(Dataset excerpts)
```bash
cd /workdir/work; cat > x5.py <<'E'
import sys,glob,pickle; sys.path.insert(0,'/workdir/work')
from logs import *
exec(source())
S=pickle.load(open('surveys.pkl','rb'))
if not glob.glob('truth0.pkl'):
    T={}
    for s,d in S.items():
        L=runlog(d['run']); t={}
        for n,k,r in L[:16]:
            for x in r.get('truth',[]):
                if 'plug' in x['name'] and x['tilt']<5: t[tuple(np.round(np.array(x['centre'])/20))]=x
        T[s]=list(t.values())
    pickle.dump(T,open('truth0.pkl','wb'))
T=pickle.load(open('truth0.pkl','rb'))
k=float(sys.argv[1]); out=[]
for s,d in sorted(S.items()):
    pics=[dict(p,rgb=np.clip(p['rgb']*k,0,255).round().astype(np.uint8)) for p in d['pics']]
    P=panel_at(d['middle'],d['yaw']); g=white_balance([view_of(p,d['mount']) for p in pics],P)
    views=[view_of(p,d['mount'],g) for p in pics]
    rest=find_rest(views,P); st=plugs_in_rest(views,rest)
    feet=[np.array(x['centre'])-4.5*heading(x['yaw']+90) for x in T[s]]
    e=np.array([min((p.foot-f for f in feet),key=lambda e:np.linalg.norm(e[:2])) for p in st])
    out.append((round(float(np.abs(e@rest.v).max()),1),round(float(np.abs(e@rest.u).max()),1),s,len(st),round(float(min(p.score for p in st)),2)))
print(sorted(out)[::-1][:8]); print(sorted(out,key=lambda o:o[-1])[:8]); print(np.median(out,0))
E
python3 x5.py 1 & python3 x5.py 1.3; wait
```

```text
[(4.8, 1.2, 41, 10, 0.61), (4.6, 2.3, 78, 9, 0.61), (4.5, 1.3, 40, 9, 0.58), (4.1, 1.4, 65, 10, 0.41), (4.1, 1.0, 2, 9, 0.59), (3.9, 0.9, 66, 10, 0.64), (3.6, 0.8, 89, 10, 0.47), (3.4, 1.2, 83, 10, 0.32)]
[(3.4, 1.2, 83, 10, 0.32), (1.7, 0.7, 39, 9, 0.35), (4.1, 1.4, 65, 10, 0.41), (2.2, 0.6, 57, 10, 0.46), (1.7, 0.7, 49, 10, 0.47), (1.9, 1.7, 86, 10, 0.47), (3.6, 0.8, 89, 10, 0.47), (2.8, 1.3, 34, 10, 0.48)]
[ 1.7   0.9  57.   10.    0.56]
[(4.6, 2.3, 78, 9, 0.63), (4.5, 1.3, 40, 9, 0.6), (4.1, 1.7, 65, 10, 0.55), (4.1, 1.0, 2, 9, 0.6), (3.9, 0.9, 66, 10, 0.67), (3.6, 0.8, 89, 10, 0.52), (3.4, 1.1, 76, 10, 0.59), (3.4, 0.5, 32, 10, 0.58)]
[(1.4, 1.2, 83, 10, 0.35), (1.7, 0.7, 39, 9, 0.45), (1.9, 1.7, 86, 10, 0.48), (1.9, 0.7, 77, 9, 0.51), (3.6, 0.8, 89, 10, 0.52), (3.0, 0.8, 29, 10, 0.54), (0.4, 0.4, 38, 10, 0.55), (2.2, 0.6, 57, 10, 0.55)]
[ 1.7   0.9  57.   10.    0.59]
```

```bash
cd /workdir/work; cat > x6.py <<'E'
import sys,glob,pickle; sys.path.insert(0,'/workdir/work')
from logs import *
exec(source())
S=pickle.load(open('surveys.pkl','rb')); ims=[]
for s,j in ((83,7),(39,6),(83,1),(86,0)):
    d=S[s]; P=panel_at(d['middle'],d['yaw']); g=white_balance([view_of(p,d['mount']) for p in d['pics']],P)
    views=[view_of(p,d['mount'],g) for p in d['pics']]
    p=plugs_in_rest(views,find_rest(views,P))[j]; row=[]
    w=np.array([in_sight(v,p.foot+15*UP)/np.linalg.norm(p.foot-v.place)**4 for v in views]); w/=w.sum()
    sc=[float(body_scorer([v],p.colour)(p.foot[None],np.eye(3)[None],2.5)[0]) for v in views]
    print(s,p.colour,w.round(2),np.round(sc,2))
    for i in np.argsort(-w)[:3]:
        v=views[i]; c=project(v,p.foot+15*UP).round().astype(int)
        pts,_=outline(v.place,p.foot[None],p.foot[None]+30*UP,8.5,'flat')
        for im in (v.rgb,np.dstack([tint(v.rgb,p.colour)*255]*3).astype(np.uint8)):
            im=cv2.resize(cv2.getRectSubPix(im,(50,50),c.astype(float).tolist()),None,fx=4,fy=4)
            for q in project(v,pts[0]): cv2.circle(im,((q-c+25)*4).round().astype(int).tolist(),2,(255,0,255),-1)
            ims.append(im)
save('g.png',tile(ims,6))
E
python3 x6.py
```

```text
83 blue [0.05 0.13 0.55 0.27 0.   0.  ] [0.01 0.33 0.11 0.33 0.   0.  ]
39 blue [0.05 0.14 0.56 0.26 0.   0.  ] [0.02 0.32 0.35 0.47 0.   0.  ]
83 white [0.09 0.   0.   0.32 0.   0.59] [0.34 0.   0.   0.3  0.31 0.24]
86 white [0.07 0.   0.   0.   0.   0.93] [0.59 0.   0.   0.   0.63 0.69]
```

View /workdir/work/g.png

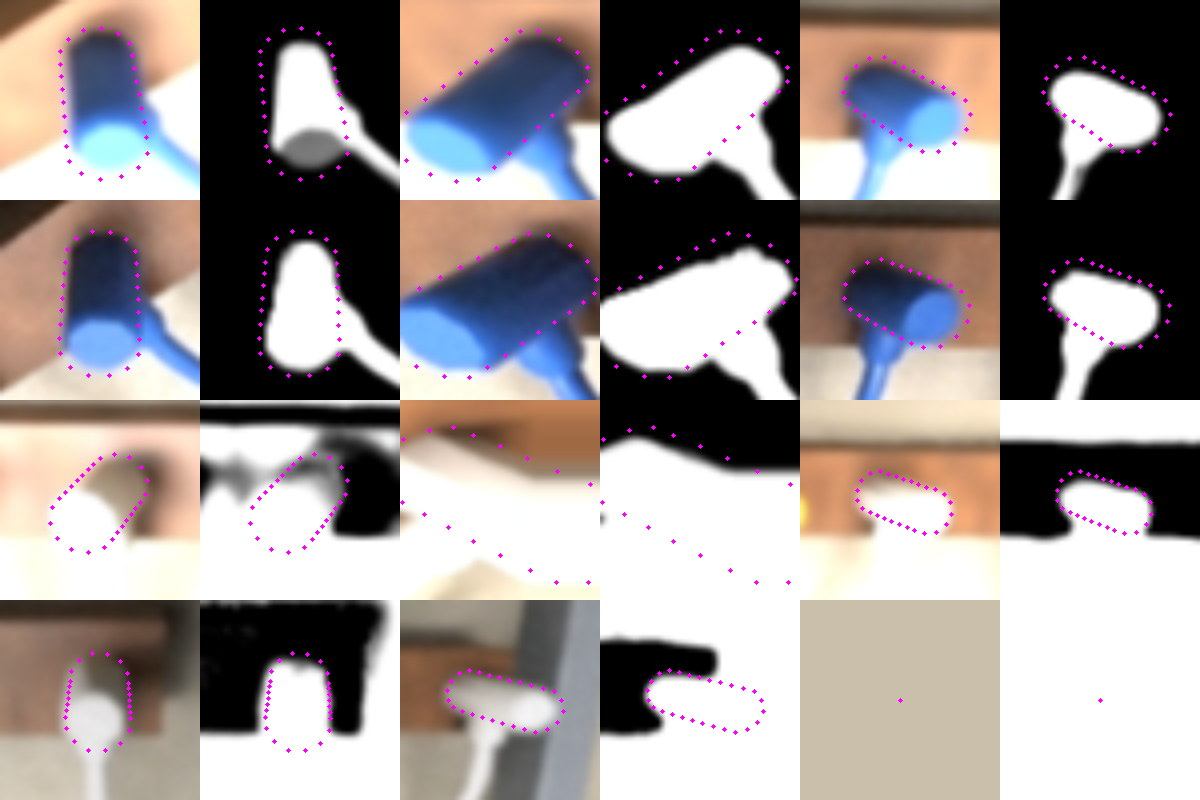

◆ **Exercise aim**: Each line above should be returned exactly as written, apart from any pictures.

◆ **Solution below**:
```bash
cd /workdir/work; cat > x5.py <<'E'
import sys,glob,pickle; sys.path.insert(0,'/workdir/work')
from logs import *
exec(source())
S=pickle.load(open('surveys.pkl','rb'))
if not glob.glob('truth0.pkl'):
    T={}
    for s,d in S.items():
        L=runlog(d['run']); t={}
        for n,k,r in L[:16]:
            for x in r.get('truth',[]):
                if 'plug' in x['name'] and x['tilt']<5: t[tuple(np.round(np.array(x['centre'])/20))]=x
        T[s]=list(t.values())
    pickle.dump(T,open('truth0.pkl','wb'))
T=pickle.load(open('truth0.pkl','rb'))
k=float(sys.argv[1]); out=[]
for s,d in sorted(S.items()):
    pics=[dict(p,rgb=np.clip(p['rgb']*k,0,255).round().astype(np.uint8)) for p in d['pics']]
    P=panel_at(d['middle'],d['yaw']); g=white_balance([view_of(p,d['mount']) for p in pics],P)
    views=[view_of(p,d['mount'],g) for p in pics]
    rest=find_rest(views,P); st=plugs_in_rest(views,rest)
    feet=[np.array(x['centre'])-4.5*heading(x['yaw']+90) for x in T[s]]
    e=np.array([min((p.foot-f for f in feet),key=lambda e:np.linalg.norm(e[:2])) for p in st])
    out.append((round(float(np.abs(e@rest.v).max()),1),round(float(np.abs(e@rest.u).max()),1),s,len(st),round(float(min(p.score for p in st)),2)))
print(sorted(out)[::-1][:8]); print(sorted(out,key=lambda o:o[-1])[:8]); print(np.median(out,0))
E
python3 x5.py 1 & python3 x5.py 1.3; wait
```

```text
[(4.8, 1.2, 41, 10, 0.61), (4.6, 2.3, 78, 9, 0.61), (4.5, 1.3, 40, 9, 0.58), (4.1, 1.4, 65, 10, 0.41), (4.1, 1.0, 2, 9, 0.59), (3.9, 0.9, 66, 10, 0.64), (3.6, 0.8, 89, 10, 0.47), (3.4, 1.2, 83, 10, 0.32)]
[(3.4, 1.2, 83, 10, 0.32), (1.7, 0.7, 39, 9, 0.35), (4.1, 1.4, 65, 10, 0.41), (2.2, 0.6, 57, 10, 0.46), (1.7, 0.7, 49, 10, 0.47), (1.9, 1.7, 86, 10, 0.47), (3.6, 0.8, 89, 10, 0.47), (2.8, 1.3, 34, 10, 0.48)]
[ 1.7   0.9  57.   10.    0.56]
[(4.6, 2.3, 78, 9, 0.63), (4.5, 1.3, 40, 9, 0.6), (4.1, 1.7, 65, 10, 0.55), (4.1, 1.0, 2, 9, 0.6), (3.9, 0.9, 66, 10, 0.67), (3.6, 0.8, 89, 10, 0.52), (3.4, 1.1, 76, 10, 0.59), (3.4, 0.5, 32, 10, 0.58)]
[(1.4, 1.2, 83, 10, 0.35), (1.7, 0.7, 39, 9, 0.45), (1.9, 1.7, 86, 10, 0.48), (1.9, 0.7, 77, 9, 0.51), (3.6, 0.8, 89, 10, 0.52), (3.0, 0.8, 29, 10, 0.54), (0.4, 0.4, 38, 10, 0.55), (2.2, 0.6, 57, 10, 0.55)]
[ 1.7   0.9  57.   10.    0.59]
```

```bash
cd /workdir/work; cat > x6.py <<'E'
import sys,glob,pickle; sys.path.insert(0,'/workdir/work')
from logs import *
exec(source())
S=pickle.load(open('surveys.pkl','rb')); ims=[]
for s,j in ((83,7),(39,6),(83,1),(86,0)):
    d=S[s]; P=panel_at(d['middle'],d['yaw']); g=white_balance([view_of(p,d['mount']) for p in d['pics']],P)
    views=[view_of(p,d['mount'],g) for p in d['pics']]
    p=plugs_in_rest(views,find_rest(views,P))[j]; row=[]
    w=np.array([in_sight(v,p.foot+15*UP)/np.linalg.norm(p.foot-v.place)**4 for v in views]); w/=w.sum()
    sc=[float(body_scorer([v],p.colour)(p.foot[None],np.eye(3)[None],2.5)[0]) for v in views]
    print(s,p.colour,w.round(2),np.round(sc,2))
    for i in np.argsort(-w)[:3]:
        v=views[i]; c=project(v,p.foot+15*UP).round().astype(int)
        pts,_=outline(v.place,p.foot[None],p.foot[None]+30*UP,8.5,'flat')
        for im in (v.rgb,np.dstack([tint(v.rgb,p.colour)*255]*3).astype(np.uint8)):
            im=cv2.resize(cv2.getRectSubPix(im,(50,50),c.astype(float).tolist()),None,fx=4,fy=4)
            for q in project(v,pts[0]): cv2.circle(im,((q-c+25)*4).round().astype(int).tolist(),2,(255,0,255),-1)
            ims.append(im)
save('g.png',tile(ims,6))
E
python3 x6.py
```

```text
83 blue [0.05 0.13 0.55 0.27 0.   0.  ] [0.01 0.33 0.11 0.33 0.   0.  ]
39 blue [0.05 0.14 0.56 0.26 0.   0.  ] [0.02 0.32 0.35 0.47 0.   0.  ]
83 white [0.09 0.   0.   0.32 0.   0.59] [0.34 0.   0.   0.3  0.31 0.24]
86 white [0.07 0.   0.   0.   0.   0.93] [0.59 0.   0.   0.   0.63 0.69]
```

View /workdir/work/g.png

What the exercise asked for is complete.